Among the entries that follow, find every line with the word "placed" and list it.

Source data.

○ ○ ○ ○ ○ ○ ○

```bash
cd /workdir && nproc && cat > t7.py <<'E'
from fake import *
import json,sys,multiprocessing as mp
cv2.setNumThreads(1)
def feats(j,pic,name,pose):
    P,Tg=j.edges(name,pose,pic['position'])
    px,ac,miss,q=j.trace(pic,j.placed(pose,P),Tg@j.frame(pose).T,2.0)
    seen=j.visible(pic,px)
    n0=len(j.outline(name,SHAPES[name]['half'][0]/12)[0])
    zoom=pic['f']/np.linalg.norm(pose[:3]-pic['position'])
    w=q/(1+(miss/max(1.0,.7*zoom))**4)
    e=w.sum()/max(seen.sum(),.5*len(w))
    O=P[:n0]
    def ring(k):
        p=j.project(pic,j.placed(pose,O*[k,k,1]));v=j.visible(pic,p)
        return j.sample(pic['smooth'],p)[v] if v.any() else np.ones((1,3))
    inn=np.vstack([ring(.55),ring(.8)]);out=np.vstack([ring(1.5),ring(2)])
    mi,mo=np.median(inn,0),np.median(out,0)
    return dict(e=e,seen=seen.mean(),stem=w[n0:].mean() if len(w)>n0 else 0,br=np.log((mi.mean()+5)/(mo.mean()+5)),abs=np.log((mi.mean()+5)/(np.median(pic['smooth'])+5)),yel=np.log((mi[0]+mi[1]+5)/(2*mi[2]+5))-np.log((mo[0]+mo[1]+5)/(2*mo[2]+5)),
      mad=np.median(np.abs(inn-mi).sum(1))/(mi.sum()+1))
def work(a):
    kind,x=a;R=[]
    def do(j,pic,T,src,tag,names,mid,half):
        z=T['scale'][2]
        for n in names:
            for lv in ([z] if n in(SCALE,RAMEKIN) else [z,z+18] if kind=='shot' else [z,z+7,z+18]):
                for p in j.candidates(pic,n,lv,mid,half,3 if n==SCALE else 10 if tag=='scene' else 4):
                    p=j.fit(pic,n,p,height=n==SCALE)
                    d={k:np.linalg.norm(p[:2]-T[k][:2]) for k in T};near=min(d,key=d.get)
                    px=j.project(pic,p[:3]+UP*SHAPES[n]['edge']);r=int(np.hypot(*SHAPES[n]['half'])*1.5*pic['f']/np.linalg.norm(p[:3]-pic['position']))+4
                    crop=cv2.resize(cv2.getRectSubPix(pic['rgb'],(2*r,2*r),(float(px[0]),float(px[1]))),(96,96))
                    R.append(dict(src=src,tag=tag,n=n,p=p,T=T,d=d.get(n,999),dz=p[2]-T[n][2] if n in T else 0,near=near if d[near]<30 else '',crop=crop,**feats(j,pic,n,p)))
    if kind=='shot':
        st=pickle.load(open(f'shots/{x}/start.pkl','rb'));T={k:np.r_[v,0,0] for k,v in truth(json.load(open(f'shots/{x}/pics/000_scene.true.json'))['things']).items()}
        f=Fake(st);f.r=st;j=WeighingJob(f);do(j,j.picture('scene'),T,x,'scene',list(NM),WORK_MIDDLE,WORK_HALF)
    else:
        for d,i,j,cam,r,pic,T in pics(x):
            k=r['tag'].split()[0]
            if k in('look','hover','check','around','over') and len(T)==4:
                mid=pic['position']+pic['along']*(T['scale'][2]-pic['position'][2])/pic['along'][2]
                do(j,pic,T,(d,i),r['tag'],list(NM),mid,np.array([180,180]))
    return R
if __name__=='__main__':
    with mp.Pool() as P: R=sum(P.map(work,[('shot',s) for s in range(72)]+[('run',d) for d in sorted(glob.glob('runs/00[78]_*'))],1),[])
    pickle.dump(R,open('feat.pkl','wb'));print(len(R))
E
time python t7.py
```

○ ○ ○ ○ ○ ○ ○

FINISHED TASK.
    px,ac,miss,q=j.trace(pic,j.placed(pose,P),Tg@j.frame(pose).T,2.0)
        p=j.project(pic,j.placed(pose,O*[k,k,1]));v=j.visible(pic,p)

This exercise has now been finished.